Williams Benjamin P, Young Allison P, Andoni Ilektra, Han Yong, Lo Wei-Shang, Golden Matthew, Yang Jane, Lyu Lian-Ming, Kuo Chun-Hong, Evans James W, Huang Wenyu, Tsung Chia-Kuang
Department of Chemistry, Merkert Chemistry Center, Boston College, 2609 Beacon Street, Chestnut Hill, MA, 02467, USA.
Ames Laboratory-USDOE and Department of Physics & Astronomy, Iowa State University, Ames, IA, 50011, USA.
Angew Chem Int Ed Engl. 2020 Jun 22;59(26):10574-10580. doi: 10.1002/anie.202001067. Epub 2020 Apr 16.

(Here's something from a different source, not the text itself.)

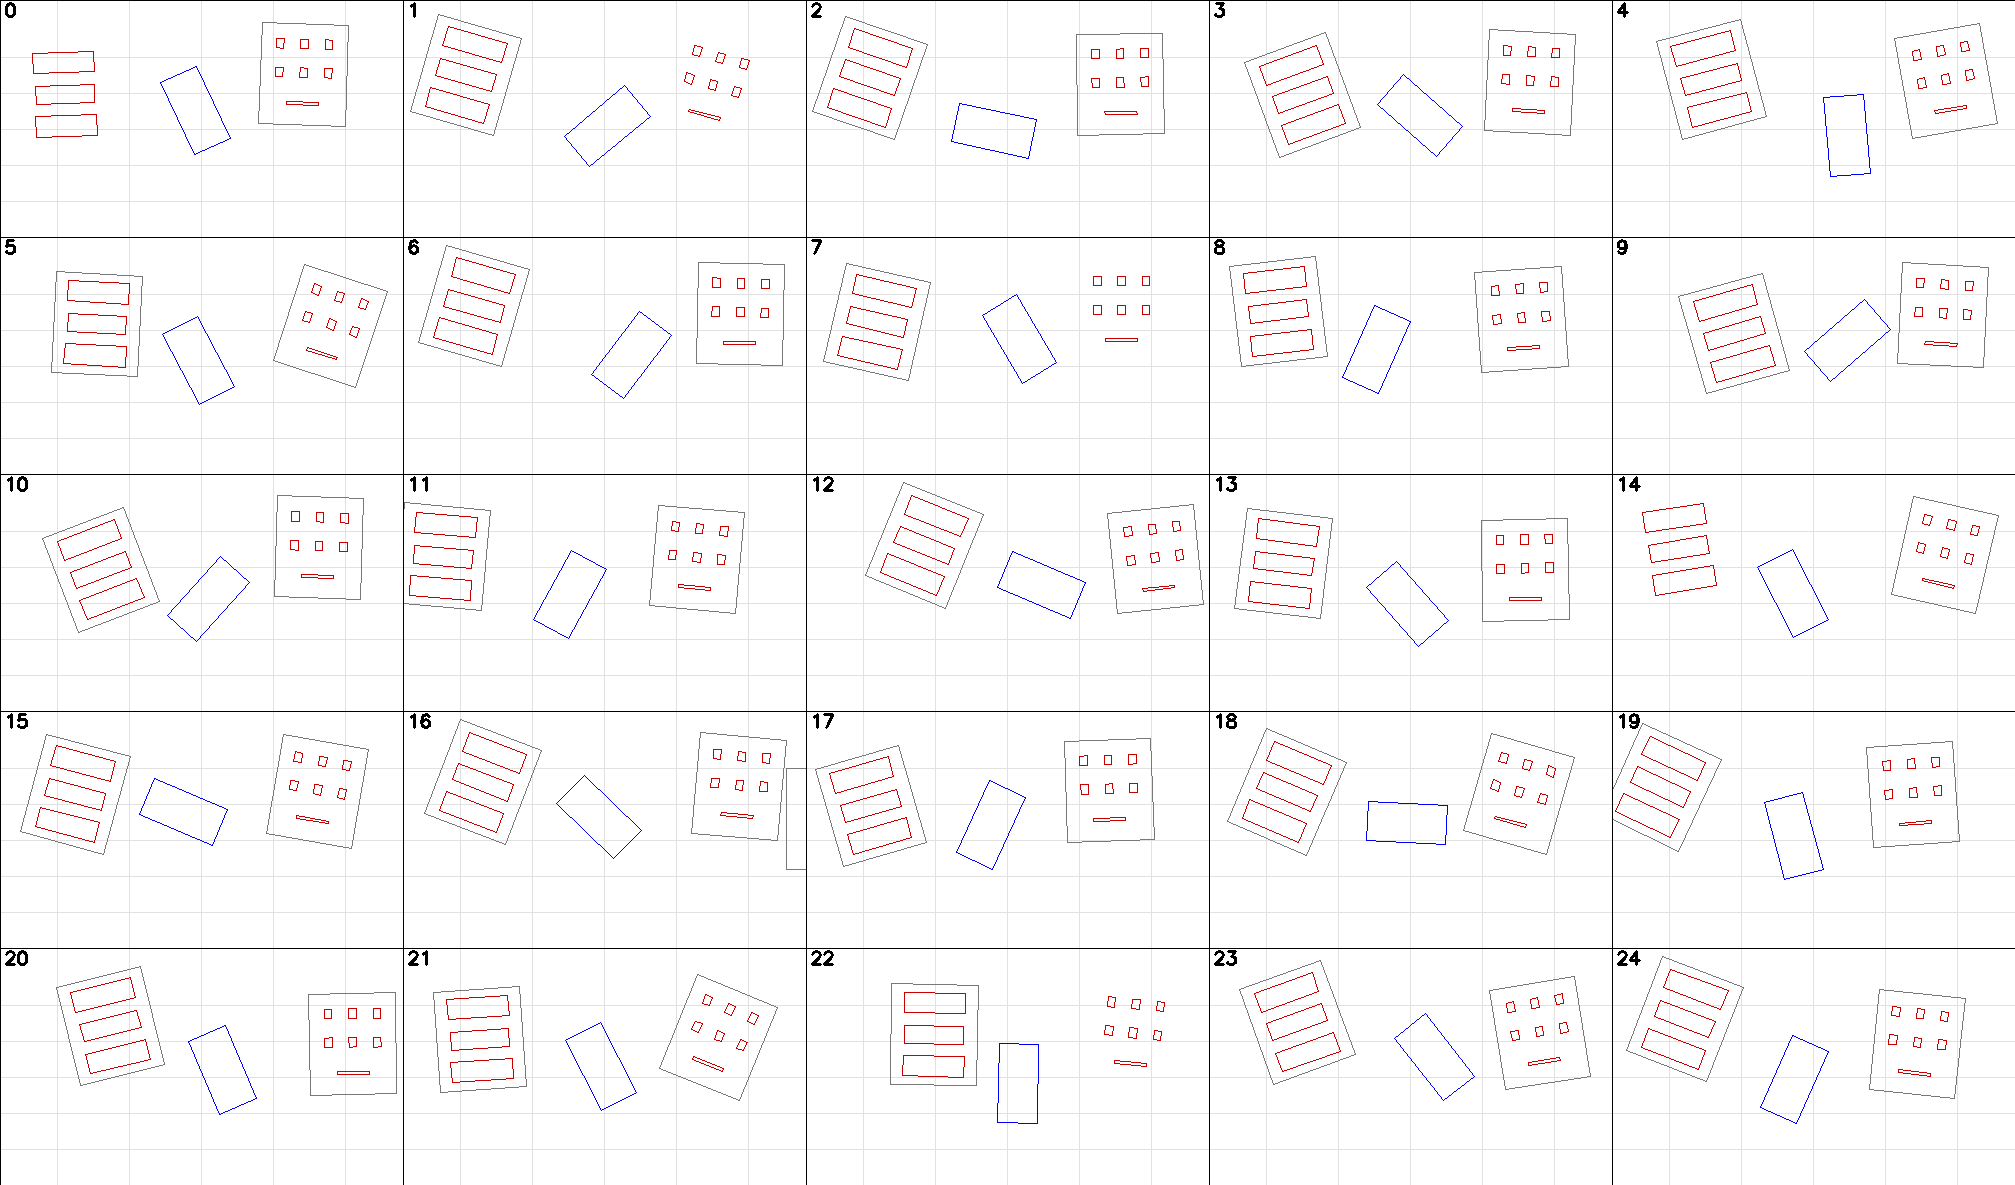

Controlling the surface composition of shaped bimetallic nanoparticles could offer precise tunability of geometric and electronic surface structure for new nanocatalysts. To achieve this goal, a platform for studying the intermixing process in a shaped nanoparticle was designed, using multilayered Pd-Ni-Pt core-shell nanocubes as precursors. Under mild conditions, the intermixing between Ni and Pt could be tuned by changing layer thickness and number, triggering intermixing while preserving nanoparticle shape. Intermixing of the two metals is monitored using transmission electron microscopy. The surface structure evolution is characterized using electrochemical methanol oxidation. DFT calculations suggest that the low-temperature mixing is enhanced by shorter diffusion lengths and strain introduced by the layered structure. The platform and insights presented are an advance toward the realization of shape-controlled multimetallic nanoparticles tailored to each potential application.
控制成形双金属纳米颗粒的表面组成可为新型纳米催化剂的几何和电子表面结构提供精确的可调性。为实现这一目标,设计了一个用于研究成形纳米颗粒中混合过程的平台,使用多层Pd-Ni-Pt核壳纳米立方体作为前驱体。在温和条件下,通过改变层厚度和层数可以调节Ni和Pt之间的混合,在保持纳米颗粒形状的同时引发混合。使用透射电子显微镜监测两种金属的混合。利用电化学甲醇氧化对表面结构演变进行表征。密度泛函理论计算表明,层状结构引入的较短扩散长度和应变增强了低温混合。所展示的平台和见解朝着实现针对每种潜在应用定制的形状可控多金属纳米颗粒迈出了一步。